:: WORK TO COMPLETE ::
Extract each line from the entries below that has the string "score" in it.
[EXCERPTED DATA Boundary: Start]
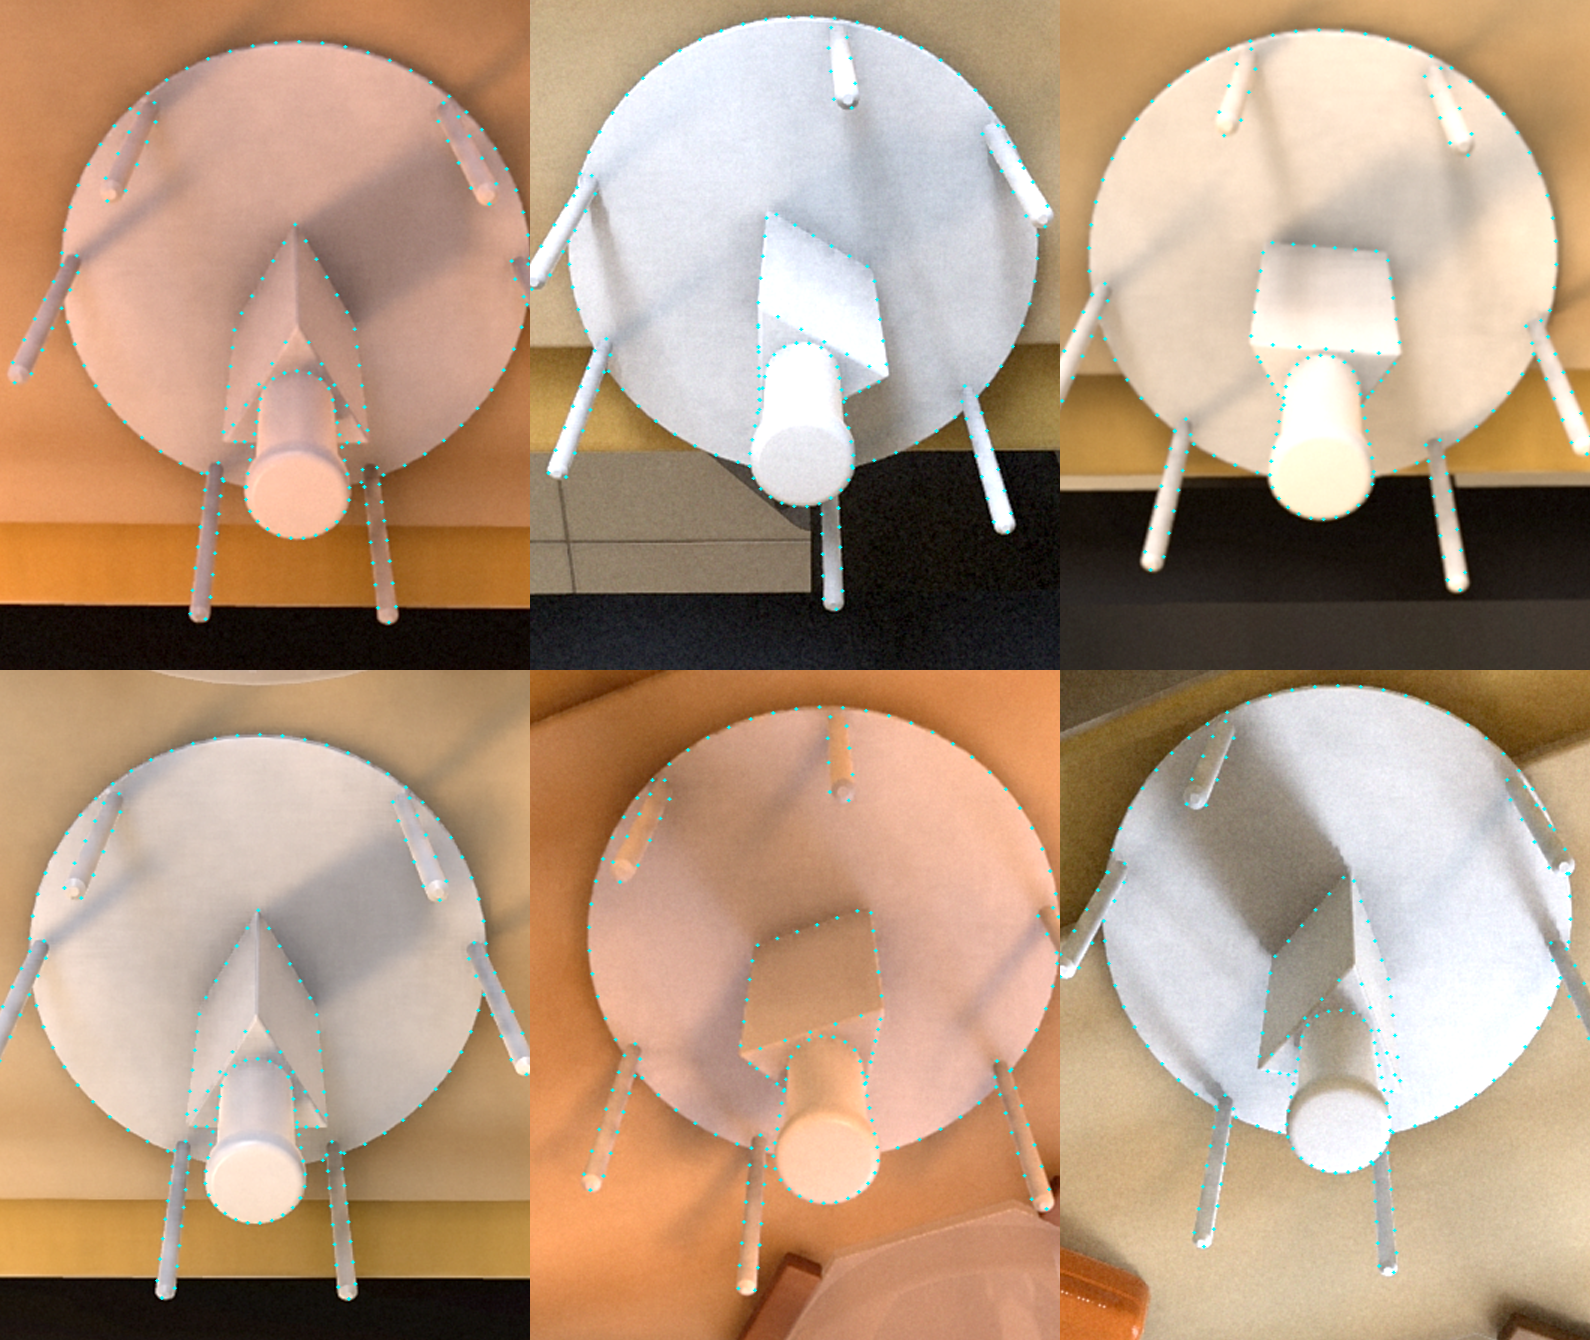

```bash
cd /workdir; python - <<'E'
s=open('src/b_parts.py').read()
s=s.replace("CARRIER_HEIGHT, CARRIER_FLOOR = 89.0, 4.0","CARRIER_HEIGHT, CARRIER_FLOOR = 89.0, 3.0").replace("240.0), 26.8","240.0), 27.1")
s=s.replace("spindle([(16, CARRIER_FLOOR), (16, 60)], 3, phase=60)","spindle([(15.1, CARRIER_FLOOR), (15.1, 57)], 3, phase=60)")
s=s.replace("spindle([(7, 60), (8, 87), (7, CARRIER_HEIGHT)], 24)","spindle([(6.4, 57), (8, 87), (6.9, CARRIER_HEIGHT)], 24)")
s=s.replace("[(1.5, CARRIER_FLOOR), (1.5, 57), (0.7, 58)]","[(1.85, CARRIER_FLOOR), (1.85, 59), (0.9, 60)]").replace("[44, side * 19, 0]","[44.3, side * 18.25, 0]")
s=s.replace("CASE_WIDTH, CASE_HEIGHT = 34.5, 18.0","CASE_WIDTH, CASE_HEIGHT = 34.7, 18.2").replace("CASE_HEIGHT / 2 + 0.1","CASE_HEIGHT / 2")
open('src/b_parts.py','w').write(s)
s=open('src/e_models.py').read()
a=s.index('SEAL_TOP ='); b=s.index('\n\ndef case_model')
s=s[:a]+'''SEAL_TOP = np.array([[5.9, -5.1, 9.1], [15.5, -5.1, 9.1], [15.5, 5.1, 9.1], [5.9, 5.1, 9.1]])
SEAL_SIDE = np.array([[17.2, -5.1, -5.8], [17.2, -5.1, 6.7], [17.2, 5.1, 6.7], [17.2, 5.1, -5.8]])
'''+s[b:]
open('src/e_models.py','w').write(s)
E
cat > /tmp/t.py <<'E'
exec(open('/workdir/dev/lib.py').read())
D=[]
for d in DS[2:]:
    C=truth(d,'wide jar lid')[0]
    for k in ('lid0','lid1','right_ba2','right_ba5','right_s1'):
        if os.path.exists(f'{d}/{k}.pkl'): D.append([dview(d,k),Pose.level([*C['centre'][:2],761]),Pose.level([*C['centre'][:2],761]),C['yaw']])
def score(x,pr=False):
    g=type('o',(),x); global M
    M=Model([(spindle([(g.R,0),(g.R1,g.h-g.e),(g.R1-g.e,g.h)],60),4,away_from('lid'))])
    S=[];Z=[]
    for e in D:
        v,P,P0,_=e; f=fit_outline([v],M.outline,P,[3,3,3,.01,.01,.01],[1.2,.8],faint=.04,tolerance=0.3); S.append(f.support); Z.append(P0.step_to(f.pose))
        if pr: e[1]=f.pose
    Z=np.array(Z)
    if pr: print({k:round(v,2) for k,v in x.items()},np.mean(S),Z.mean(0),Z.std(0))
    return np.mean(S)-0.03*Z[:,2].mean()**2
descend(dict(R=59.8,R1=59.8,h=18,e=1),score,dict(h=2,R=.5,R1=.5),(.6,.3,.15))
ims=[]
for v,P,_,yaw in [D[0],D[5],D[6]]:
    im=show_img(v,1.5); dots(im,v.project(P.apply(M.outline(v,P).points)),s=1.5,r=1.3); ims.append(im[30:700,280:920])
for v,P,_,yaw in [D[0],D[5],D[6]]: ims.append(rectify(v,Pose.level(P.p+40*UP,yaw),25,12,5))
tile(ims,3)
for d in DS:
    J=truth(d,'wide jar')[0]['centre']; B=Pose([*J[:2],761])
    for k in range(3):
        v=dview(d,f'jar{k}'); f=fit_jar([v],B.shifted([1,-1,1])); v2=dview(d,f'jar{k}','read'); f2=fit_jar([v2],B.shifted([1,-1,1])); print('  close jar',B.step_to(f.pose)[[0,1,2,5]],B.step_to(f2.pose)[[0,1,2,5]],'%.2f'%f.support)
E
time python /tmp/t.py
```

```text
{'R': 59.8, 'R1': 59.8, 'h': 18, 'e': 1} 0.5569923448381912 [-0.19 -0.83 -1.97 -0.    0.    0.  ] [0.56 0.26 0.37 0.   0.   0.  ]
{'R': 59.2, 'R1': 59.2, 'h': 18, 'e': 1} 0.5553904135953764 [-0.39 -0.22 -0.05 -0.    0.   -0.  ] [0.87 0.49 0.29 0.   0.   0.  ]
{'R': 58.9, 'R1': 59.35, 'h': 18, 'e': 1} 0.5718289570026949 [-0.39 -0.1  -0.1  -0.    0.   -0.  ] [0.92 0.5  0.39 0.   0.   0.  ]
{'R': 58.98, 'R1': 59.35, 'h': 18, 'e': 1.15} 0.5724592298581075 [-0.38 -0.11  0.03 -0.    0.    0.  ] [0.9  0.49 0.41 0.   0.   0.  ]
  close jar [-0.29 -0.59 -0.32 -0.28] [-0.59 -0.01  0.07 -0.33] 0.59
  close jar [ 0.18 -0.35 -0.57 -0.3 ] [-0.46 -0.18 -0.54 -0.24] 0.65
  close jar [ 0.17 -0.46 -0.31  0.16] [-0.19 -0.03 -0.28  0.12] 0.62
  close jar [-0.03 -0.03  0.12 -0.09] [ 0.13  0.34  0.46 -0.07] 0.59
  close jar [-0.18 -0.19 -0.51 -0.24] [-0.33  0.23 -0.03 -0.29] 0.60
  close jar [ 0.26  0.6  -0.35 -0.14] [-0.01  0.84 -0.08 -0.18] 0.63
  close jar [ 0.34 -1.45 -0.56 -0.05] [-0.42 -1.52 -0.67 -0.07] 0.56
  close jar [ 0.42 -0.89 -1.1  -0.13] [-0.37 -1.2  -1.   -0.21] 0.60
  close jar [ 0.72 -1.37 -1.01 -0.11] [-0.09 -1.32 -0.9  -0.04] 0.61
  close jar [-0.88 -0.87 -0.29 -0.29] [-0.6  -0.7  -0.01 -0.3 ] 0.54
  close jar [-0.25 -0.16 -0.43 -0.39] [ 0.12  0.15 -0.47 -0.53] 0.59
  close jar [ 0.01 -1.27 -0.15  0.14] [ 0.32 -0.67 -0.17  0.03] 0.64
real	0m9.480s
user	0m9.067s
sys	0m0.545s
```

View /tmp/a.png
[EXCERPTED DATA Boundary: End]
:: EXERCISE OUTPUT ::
def score(x,pr=False):
descend(dict(R=59.8,R1=59.8,h=18,e=1),score,dict(h=2,R=.5,R1=.5),(.6,.3,.15))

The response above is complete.